I had always been a worrier, but I relied upon the notion that I could eventually grow out of my phobias.
Mental health expert Ayomide Adebayo explained to me how my generalized anxiety disorder has perpetuated my sleeping anxiety. “The key feature in generalized anxiety disorder is, as the name implies, an anxiety sometimes described as ‘free floating’ — it’s not attached to anything in particular, but is just sort of almost permanently present,” he said. “It’s twice more common in females than males, and especially in young females with a history of childhood fears. It tends to be lifelong.”
Part of my self-acceptance has also required that I dig a little deeper to identify the root cause of some of my fears. And it has indeed been uncomfortable to admit that my craving for the construct of normalcy I built in my mind when I was younger catalyzed the development of my phobias. Of this, Adebayo said that “normalcy is the worst way to think about mental illnesses.” He continued: “And the reason why I think so is that ‘normal,’ in the context of a new (and long-term) problem really means ‘going back to how things used to be.’ The problem with that is there’s no ‘back’ to go to. There’s only forward, and a focus on ‘normal,’ on ‘going back‘ really ends up being an inability to move forward.”

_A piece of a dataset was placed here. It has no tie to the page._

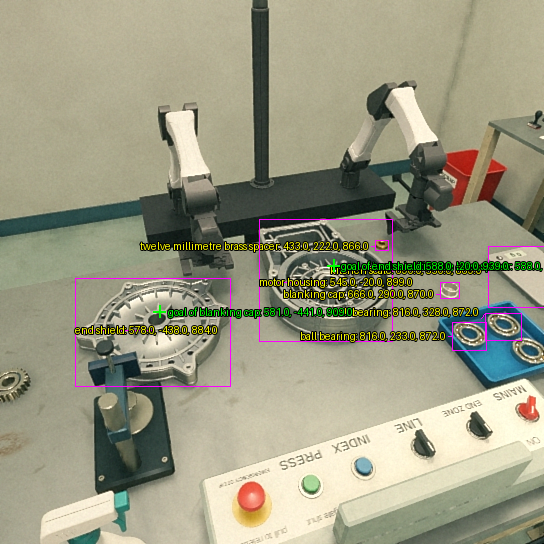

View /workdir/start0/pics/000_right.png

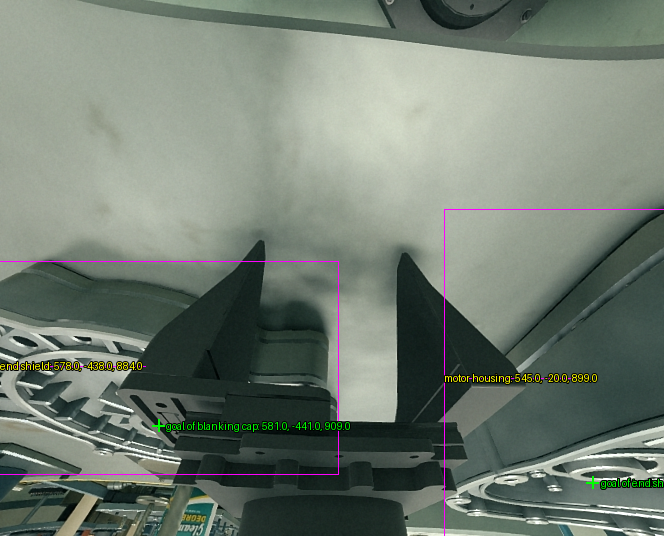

Being determined to study and familiarize myself with the fears I experience has empowered me in its own way. Knowing that I’m able to call my little demons by their names has allowed me to identify ways and means in which they can be exorcised. It’s also important to me to speak about this just in case there are currently individuals experiencing this exact fear who need to know they are not alone.
I also still have complicated feelings about how close to “normal” people think I am. Perhaps the key to my further healing is accepting that normalcy is, as Adebayo said, just as much a phantom not unlike many of the things that I fear.